What does love look like? What does your gut say? Where is your stomach turning?  Where is it getting torn up, troubled or disturbed by what it sees?  Yes, I know this is difficult. It’s demanding. It’s heavy, I know. We are dealing with compassion fatigue. There are some who can’t take in anymore. But we also know there are people who refuse to take in the suffering of God’s people, let alone acknowledge it. That’s why I’m convinced all the more that the world needs us, needs the church—you and me—to be God’s compassionate people. God needs you, the world needs you—you, right where you are—to do your part, to do the work, and follow the way of compassion. And remember, we don’t do this alone. We’re not being asked to take on all the suffering of the world or alleviate all the suffering of the world, we’re not called to save anyone or anything. This is not our task.
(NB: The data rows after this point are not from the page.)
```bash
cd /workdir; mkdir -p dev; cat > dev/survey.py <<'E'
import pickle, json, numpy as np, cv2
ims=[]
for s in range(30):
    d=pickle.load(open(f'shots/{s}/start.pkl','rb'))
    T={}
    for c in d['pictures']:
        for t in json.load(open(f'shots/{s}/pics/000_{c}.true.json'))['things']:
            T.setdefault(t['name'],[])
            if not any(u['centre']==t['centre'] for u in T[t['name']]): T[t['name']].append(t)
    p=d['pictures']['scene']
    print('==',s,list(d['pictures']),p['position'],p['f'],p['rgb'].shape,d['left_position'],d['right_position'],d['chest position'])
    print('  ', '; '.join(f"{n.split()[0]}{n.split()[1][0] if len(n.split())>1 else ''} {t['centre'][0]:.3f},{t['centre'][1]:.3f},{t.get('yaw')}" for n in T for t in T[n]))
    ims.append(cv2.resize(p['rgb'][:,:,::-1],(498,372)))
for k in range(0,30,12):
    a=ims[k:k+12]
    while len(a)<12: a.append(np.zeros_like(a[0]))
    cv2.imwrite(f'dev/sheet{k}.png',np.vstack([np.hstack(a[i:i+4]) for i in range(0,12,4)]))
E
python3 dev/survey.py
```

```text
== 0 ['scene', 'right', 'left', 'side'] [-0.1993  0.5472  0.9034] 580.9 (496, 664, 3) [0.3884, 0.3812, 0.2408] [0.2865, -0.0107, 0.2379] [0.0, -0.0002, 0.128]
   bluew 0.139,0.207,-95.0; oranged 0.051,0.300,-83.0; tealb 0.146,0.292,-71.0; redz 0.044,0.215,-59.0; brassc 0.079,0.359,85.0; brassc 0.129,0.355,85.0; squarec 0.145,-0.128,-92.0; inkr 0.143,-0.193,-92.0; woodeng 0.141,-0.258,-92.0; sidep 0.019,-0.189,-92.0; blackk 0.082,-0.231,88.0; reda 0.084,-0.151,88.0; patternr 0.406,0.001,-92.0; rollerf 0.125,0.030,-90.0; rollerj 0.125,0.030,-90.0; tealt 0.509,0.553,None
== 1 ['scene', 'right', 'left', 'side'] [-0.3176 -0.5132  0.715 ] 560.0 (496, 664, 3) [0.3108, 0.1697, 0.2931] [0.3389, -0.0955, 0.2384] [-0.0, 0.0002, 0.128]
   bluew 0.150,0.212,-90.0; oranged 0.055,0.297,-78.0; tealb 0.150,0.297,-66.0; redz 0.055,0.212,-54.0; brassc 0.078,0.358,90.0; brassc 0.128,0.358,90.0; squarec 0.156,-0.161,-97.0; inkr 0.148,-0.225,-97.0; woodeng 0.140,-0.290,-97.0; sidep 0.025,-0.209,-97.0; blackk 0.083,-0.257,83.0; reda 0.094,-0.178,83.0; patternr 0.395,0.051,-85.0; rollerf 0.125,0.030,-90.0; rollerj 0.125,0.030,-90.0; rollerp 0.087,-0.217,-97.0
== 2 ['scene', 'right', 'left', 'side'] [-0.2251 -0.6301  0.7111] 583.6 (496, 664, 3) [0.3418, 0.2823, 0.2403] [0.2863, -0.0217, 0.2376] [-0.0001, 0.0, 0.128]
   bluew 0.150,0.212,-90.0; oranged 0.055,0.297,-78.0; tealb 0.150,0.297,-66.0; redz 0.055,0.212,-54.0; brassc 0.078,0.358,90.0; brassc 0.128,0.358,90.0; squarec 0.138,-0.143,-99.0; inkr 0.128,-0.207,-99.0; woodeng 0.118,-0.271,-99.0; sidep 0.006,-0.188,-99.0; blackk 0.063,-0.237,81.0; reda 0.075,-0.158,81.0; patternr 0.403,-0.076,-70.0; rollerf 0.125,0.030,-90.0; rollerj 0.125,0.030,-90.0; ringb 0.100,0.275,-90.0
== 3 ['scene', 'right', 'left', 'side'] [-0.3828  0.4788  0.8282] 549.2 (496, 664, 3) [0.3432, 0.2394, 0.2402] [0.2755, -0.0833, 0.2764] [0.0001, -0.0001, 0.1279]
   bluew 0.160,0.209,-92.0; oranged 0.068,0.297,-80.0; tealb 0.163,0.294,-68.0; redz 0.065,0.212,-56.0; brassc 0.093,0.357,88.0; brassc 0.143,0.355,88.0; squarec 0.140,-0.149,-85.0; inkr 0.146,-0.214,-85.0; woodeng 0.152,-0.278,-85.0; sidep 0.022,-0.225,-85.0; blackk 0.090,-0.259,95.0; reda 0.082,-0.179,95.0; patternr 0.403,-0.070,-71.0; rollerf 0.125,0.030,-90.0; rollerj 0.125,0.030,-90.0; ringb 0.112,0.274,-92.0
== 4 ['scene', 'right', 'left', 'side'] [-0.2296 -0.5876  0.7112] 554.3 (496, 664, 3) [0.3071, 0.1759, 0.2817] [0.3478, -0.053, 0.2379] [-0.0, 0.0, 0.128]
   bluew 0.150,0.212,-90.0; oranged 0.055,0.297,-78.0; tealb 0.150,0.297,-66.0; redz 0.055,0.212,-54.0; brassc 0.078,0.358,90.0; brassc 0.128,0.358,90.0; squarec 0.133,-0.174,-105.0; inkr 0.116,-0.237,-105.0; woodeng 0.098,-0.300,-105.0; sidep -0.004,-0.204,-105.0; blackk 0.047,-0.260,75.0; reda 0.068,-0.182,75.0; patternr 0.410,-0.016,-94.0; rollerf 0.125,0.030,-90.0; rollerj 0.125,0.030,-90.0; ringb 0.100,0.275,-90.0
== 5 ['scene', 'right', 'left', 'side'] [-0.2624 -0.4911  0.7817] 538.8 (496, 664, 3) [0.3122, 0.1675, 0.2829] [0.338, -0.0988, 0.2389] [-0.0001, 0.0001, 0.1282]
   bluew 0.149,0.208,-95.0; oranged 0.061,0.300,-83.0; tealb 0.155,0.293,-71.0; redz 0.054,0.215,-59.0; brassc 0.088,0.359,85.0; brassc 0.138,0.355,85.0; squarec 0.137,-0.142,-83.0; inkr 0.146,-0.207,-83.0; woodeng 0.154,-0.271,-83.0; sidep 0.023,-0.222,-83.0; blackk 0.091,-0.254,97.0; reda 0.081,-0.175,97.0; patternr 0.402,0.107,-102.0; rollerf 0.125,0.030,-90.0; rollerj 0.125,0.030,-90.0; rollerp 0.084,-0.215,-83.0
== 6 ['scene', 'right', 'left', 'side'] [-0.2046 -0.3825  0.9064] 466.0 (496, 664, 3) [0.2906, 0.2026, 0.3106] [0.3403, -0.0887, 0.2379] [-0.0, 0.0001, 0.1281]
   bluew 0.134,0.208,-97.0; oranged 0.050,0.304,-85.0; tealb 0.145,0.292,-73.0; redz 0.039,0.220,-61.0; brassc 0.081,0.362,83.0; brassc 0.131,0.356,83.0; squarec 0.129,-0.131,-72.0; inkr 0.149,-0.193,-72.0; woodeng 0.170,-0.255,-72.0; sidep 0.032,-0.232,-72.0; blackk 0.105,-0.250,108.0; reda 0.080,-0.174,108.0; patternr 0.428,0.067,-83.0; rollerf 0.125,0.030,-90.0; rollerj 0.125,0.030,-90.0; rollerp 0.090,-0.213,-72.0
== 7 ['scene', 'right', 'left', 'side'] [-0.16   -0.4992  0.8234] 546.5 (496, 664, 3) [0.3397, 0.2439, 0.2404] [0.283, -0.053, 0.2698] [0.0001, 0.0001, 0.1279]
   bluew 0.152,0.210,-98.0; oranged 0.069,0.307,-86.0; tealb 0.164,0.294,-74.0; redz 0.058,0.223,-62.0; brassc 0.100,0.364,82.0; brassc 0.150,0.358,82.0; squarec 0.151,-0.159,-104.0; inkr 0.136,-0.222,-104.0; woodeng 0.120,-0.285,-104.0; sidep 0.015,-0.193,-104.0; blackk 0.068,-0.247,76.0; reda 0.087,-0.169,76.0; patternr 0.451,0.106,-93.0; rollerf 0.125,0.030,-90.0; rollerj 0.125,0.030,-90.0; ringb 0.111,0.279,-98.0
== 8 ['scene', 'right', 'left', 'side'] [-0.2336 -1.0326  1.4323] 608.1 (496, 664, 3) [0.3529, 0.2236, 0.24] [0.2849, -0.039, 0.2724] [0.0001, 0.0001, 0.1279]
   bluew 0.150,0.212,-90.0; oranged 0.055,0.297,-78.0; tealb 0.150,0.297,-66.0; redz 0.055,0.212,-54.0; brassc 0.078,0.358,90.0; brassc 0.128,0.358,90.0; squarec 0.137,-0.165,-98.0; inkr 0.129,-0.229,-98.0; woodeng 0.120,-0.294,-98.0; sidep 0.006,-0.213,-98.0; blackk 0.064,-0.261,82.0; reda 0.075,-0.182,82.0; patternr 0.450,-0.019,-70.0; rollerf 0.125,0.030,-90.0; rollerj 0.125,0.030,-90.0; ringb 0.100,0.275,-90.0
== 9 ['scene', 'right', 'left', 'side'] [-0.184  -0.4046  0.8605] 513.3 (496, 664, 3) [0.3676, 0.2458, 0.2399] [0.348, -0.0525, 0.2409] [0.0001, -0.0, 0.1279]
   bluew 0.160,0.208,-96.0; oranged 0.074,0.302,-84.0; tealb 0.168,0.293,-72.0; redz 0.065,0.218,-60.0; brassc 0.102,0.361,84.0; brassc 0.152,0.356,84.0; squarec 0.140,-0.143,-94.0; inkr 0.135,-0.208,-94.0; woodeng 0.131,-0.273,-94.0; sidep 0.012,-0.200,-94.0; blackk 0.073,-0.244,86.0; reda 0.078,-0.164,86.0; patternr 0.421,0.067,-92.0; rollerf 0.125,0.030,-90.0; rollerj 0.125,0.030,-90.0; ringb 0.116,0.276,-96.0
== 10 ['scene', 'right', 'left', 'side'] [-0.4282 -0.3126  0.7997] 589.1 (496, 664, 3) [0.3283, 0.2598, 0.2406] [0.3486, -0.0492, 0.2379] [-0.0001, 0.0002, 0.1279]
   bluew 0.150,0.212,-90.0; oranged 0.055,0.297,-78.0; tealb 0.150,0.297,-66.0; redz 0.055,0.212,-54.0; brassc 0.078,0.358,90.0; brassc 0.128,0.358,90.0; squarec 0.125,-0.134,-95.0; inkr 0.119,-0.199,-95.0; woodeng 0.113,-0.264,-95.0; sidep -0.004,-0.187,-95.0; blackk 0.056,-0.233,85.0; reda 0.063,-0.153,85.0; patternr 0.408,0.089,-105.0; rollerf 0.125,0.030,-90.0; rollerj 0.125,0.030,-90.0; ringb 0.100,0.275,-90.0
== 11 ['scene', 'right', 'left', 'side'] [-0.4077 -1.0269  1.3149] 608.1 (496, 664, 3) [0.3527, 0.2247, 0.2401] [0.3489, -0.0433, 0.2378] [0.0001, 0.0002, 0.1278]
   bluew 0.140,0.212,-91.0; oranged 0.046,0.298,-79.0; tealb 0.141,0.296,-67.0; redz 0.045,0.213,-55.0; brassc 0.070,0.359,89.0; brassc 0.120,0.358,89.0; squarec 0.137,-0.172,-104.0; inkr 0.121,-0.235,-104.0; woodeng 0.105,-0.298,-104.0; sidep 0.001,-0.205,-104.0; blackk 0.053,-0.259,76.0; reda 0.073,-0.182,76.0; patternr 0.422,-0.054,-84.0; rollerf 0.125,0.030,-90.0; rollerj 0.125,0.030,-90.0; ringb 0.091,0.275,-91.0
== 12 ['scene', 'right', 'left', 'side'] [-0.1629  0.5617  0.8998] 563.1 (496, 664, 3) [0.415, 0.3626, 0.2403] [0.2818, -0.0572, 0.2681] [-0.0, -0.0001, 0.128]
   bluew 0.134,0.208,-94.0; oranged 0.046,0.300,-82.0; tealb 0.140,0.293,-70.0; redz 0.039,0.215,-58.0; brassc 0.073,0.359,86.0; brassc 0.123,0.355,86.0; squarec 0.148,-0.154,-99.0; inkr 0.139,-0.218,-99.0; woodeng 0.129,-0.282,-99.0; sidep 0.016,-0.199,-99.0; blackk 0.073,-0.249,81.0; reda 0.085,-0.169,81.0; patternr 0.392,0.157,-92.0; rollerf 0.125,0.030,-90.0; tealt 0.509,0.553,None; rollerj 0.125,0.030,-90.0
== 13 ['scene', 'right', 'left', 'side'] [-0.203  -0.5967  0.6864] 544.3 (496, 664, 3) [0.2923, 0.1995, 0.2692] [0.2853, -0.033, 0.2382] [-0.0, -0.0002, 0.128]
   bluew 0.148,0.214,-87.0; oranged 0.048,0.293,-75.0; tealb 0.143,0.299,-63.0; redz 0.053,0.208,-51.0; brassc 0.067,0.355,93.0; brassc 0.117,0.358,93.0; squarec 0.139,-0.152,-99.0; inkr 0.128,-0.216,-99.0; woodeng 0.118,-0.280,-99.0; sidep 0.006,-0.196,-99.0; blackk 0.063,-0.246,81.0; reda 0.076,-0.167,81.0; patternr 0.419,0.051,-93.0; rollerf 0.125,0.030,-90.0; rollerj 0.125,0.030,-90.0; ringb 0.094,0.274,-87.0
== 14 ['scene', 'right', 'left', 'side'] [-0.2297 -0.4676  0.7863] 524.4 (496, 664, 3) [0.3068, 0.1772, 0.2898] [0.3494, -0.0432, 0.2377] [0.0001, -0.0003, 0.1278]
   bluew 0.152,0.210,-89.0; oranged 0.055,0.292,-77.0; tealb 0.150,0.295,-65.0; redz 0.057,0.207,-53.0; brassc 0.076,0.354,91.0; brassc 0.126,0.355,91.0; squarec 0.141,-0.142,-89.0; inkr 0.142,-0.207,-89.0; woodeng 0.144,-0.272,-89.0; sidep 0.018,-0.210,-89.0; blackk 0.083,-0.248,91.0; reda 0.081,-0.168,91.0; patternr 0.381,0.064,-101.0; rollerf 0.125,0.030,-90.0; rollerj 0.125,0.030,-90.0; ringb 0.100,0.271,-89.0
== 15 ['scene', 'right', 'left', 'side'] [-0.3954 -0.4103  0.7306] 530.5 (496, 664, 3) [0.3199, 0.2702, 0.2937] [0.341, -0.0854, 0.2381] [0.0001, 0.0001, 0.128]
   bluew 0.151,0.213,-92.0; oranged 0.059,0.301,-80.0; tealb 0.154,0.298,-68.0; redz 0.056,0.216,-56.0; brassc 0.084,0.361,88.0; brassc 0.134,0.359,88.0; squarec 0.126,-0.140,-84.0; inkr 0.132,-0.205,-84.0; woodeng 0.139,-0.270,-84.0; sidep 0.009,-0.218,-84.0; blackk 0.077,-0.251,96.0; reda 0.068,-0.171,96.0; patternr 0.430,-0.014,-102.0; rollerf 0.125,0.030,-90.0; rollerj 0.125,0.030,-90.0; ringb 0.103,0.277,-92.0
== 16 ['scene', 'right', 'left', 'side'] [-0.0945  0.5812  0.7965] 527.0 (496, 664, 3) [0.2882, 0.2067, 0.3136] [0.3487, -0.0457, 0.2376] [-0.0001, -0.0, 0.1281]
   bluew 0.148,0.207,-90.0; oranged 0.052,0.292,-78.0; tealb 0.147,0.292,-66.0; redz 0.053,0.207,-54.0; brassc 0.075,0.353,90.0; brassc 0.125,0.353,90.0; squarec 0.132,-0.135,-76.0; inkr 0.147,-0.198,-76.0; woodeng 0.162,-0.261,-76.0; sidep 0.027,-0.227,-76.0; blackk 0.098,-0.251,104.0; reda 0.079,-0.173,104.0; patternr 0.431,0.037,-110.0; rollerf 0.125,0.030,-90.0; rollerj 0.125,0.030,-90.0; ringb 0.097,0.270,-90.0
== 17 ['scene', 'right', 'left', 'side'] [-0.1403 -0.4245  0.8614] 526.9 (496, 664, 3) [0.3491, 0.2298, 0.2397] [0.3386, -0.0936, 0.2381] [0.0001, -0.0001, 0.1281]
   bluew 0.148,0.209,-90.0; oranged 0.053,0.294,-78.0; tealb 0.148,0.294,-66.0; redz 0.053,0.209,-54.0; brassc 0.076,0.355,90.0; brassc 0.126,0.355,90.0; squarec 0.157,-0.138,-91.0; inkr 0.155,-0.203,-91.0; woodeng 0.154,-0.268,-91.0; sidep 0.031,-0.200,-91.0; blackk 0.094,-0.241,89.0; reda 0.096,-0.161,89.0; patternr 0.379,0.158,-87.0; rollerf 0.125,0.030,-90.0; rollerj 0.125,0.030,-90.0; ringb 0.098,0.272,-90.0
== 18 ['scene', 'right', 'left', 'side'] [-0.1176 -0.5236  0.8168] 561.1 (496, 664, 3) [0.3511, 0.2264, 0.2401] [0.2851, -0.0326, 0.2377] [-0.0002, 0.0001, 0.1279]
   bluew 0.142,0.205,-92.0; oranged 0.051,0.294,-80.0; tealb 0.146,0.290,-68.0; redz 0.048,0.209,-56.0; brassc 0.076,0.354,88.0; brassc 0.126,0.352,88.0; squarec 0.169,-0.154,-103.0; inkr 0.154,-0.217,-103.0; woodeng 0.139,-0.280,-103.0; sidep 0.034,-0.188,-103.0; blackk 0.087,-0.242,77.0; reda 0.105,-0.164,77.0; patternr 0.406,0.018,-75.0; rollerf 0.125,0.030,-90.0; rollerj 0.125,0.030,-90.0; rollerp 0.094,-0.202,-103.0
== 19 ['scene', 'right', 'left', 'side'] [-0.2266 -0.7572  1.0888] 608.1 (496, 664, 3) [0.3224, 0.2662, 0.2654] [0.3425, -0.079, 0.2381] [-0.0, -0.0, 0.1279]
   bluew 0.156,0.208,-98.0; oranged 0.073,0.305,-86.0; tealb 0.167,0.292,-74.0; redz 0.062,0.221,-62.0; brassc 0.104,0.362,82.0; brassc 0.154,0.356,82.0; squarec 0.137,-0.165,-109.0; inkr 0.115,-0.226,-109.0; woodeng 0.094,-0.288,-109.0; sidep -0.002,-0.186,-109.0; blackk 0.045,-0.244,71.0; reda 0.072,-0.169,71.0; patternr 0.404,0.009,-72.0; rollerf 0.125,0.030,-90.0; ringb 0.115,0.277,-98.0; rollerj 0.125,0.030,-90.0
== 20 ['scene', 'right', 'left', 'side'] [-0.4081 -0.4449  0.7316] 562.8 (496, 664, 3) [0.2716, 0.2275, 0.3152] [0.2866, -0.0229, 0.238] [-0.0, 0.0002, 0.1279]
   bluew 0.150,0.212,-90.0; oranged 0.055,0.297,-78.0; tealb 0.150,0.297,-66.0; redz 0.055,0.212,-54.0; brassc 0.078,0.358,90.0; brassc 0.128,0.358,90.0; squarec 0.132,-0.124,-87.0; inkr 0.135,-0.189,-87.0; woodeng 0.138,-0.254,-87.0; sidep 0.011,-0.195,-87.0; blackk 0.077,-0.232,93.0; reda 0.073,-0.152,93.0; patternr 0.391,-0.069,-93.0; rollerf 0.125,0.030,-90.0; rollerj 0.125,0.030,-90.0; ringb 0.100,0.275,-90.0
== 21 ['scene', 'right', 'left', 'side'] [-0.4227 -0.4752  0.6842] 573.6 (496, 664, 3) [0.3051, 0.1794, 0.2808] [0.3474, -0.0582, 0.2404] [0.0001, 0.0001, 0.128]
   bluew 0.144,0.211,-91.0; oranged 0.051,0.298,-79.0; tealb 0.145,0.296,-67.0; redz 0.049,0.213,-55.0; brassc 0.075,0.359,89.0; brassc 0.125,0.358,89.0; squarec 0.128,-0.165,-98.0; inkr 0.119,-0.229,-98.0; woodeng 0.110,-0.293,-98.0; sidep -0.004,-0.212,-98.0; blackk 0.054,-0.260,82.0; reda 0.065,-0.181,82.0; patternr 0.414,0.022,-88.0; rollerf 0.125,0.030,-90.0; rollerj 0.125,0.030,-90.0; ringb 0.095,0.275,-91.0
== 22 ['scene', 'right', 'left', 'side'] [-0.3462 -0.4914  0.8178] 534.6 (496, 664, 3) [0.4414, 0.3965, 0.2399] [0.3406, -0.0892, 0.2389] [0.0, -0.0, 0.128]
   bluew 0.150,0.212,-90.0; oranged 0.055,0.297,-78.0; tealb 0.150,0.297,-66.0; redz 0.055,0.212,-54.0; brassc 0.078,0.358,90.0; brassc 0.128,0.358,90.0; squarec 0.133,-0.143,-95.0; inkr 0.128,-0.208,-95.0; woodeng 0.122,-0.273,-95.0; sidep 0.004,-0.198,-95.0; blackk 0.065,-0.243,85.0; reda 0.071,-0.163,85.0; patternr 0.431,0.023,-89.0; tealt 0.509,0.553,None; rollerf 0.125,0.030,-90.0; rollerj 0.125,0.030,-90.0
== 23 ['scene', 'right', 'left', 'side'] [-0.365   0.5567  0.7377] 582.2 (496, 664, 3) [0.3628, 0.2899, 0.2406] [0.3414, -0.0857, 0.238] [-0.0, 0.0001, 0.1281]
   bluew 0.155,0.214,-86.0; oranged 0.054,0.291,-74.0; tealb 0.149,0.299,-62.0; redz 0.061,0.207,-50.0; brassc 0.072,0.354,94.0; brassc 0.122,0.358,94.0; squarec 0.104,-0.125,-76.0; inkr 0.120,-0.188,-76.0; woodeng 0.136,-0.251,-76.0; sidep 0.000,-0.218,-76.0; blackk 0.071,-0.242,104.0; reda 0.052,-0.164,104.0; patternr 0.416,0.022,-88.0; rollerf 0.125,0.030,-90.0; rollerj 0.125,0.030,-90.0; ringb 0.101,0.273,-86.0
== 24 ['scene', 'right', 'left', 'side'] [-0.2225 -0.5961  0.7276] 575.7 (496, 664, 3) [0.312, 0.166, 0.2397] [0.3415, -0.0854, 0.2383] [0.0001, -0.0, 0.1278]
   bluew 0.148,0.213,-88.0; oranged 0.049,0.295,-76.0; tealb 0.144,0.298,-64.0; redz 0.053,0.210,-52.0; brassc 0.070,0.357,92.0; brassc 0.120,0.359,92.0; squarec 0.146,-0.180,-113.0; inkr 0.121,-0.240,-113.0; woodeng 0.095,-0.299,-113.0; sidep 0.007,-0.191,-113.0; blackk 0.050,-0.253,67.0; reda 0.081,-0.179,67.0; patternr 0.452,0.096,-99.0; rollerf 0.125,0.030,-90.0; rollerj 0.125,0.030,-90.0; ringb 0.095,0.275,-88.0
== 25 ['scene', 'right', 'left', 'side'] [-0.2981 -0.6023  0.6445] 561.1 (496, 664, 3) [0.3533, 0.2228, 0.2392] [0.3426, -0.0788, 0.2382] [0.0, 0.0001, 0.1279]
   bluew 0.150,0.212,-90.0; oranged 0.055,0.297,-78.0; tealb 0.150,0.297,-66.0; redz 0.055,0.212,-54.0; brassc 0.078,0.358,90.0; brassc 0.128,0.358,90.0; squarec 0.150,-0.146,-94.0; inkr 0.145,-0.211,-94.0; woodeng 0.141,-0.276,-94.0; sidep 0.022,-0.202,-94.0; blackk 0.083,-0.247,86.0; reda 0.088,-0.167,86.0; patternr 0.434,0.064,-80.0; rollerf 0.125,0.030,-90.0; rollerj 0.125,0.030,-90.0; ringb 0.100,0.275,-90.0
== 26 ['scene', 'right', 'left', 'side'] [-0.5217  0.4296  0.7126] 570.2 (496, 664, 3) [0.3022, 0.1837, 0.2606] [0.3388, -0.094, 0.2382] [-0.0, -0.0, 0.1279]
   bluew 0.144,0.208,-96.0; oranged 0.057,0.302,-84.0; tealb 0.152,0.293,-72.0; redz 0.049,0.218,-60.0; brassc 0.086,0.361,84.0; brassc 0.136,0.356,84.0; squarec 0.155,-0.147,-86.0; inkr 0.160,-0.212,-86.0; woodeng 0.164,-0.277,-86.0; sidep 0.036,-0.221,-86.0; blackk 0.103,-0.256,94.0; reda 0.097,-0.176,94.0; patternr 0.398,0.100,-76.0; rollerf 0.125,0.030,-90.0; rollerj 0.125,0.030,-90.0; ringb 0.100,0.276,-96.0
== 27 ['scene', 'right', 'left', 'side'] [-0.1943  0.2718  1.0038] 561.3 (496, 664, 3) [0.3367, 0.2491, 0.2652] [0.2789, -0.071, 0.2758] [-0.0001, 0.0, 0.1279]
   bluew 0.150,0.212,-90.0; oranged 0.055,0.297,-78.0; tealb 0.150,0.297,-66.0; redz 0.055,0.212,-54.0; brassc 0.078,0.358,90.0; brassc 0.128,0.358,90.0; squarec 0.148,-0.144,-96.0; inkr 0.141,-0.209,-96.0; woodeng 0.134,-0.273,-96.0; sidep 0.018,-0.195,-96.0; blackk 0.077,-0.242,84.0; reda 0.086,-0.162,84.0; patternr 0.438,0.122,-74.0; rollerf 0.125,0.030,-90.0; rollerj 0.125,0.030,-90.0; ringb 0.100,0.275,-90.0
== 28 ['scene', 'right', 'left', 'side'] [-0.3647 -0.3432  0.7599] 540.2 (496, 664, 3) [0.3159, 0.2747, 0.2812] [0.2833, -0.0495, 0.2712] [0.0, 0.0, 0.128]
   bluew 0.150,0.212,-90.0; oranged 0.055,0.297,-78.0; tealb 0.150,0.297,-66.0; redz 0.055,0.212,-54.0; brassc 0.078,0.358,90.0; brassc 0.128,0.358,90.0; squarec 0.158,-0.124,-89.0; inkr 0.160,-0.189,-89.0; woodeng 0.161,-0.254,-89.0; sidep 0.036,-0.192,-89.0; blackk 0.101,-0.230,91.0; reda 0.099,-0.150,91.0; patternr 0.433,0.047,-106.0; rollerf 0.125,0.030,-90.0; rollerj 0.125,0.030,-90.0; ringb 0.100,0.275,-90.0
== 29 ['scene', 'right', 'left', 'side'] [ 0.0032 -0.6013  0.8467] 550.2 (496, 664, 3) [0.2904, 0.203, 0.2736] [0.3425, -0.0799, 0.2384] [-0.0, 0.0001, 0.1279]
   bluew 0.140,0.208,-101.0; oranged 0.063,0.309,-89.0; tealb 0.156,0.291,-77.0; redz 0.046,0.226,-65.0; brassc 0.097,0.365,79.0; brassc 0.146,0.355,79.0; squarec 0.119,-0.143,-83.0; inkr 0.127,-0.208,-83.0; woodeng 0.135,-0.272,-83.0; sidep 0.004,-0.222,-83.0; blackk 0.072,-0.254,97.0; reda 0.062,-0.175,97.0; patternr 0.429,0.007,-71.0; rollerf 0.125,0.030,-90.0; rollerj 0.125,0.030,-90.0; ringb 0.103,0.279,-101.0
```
But we can be moved by it all.  We can allow the suffering of the world to touch us.  And when we do, we might be surprised that we’re able to stomach more than we think we can.

What if the Spirit, in love, is moving us in the direction of what we cannot stomach but maybe need to stomach, what if the Spirit is inviting us to listen to our guts, to feel deeply, to be touched and influenced by the suffering of God’s children, so that from that tender, hurting place we can become more authentically human and from that tender, hurting place discern what God is calling us to do? Then, this, too, is what love looks like.

=================================================================================

[1] David Bentley Hart, The New Testament: A Translation (New Haven: Yale University Press, 2017), 392.

[2] Dan Hurley, “Your Backup Brain,” Psychology Today (November 1, 2011), https://www.psychologytoday.com/articles/201111/your-backup-brain

[3] Kaufmann Kohler, Emil G. Hirsch, “Compassion,” Jewish Encyclopedia (1906).